Harvard’s Connections to Irish community date back to 1896, when Chaucer scholar Fred Norris Robinson taught the first Gaelic course in America at the college.

Robinson grew up in Lawrence, a mill city north of Boston that was so heavily Irish it had its own Irish language newspaper, notes Dave Burke of the Irish Foundation. An active member of the Irish community, Robinson welcomed Dr Douglas Hyde to Boston in December 1905, and took part in numerous activities hosted by the Gaelic League. He taught Irish and Welsh courses at Harvard for forty years before the school formally created a Celtic Studies department, thanks to a donation of $51,000 from philanthropist Henry Lee Shattuck on behalf of the Charitable Irish Society.

Under the leadership of Dr Ford and Phil Haughey, Havard’s Celtic Studies Department today remains active in the Irish community at large. It has partnered with Boston College’s Irish Studies Programs, and supports local cultural groups like Sugan Theatre. Each October it hosts an annual colloquium that features the latest research of Celtic scholars and graduate students from across the world.

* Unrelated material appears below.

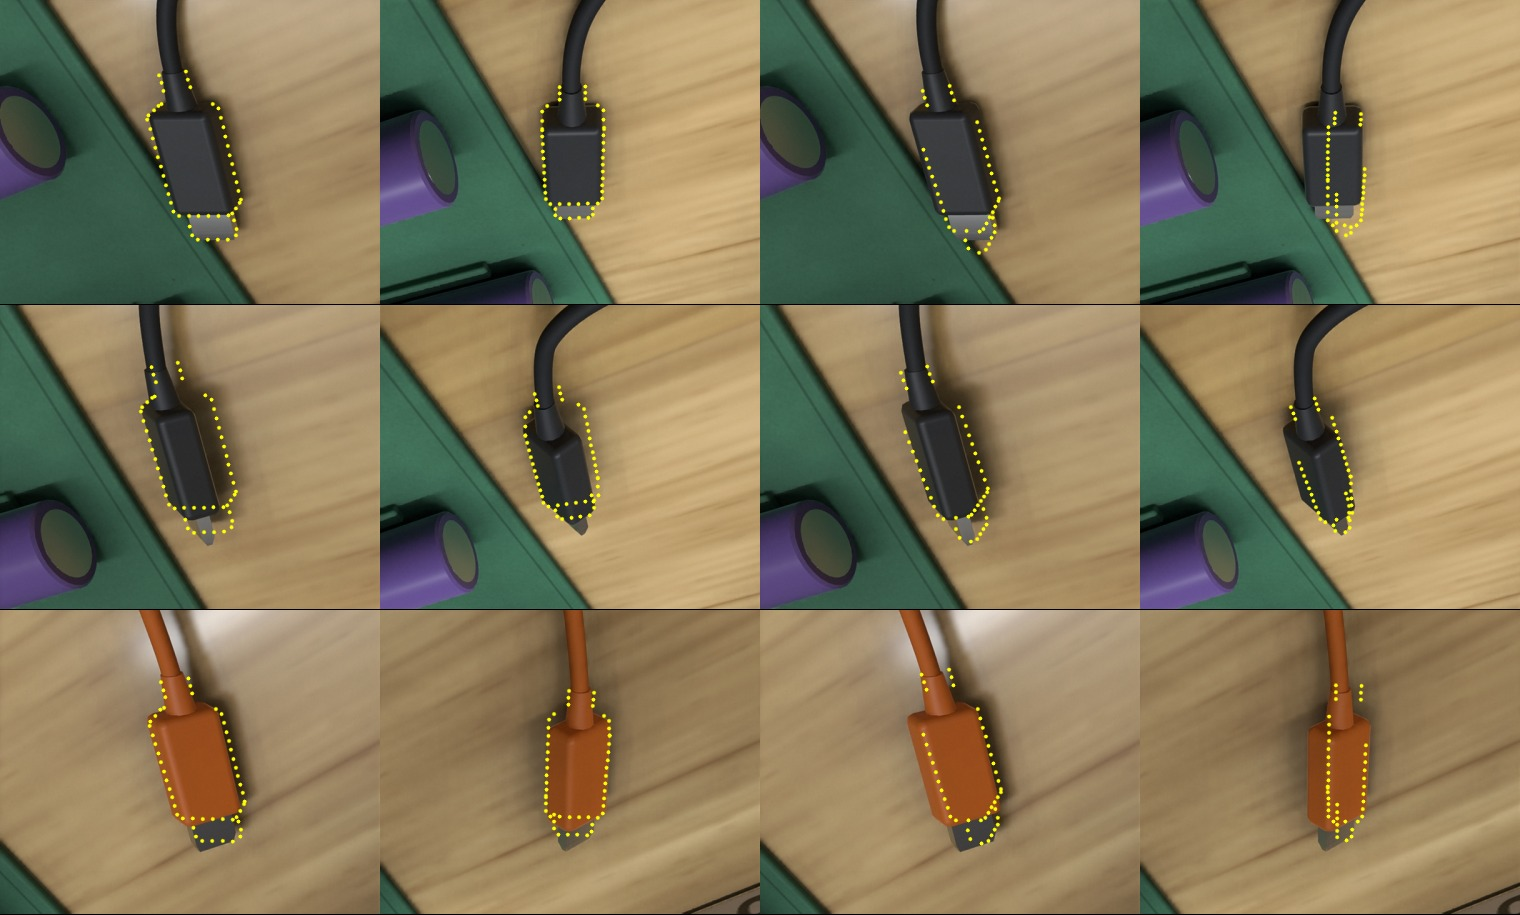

The Department has recently initiated as effort to endow a lecture series in honour of the late Professor John V Kelleher, who was department chairman from 1962 to 1984. Kelleher is credited, along with Eoin McKiernan and others, of helping to establish Irish Studies as a legitimate discipline in American colleges.

Reynolds, meanwhile, continues his role as Ireland’s ambassador of Irish music, a duty he has also passed along to his sons Larry, Michael and Sean. Boston’s Comhaltas Chapter hosted the annual convention in Boston in April 2003, regarded as one of the best Irish gatherings ever held in a city long accustomed to successful Irish occasions. The calibre of music at the three-day convention impressed Senator Labras O Murchu, Director General of CCE in Dublin.

‘The status of Irish Music in Boston is exceptional, thanks to Larry Reynolds and his family,’ O Murchu said, echoing a sentiment shared by everyone in Boston who loves Irish traditional music, dance and culture.

As comfortable on a college campus as he is in a dance hall or pub session, Reynolds and his good friend Seamus Connollly have become regular attendees at the gatherings hosted by the Friends of Harvard Celtic Studies. The evening always begins with convivial conversation about the language and various academic and scholarly issues. When Larry and Seamus take out their fiddles and start up a few tunes, it brings a smiles and nods of approval from the Celtic scholars in their midst. The music reminds everyone present that the Gaelic literature they’re studying in ancient manuscripts is part of a vibrant expression of Irish culture that has survived the ages.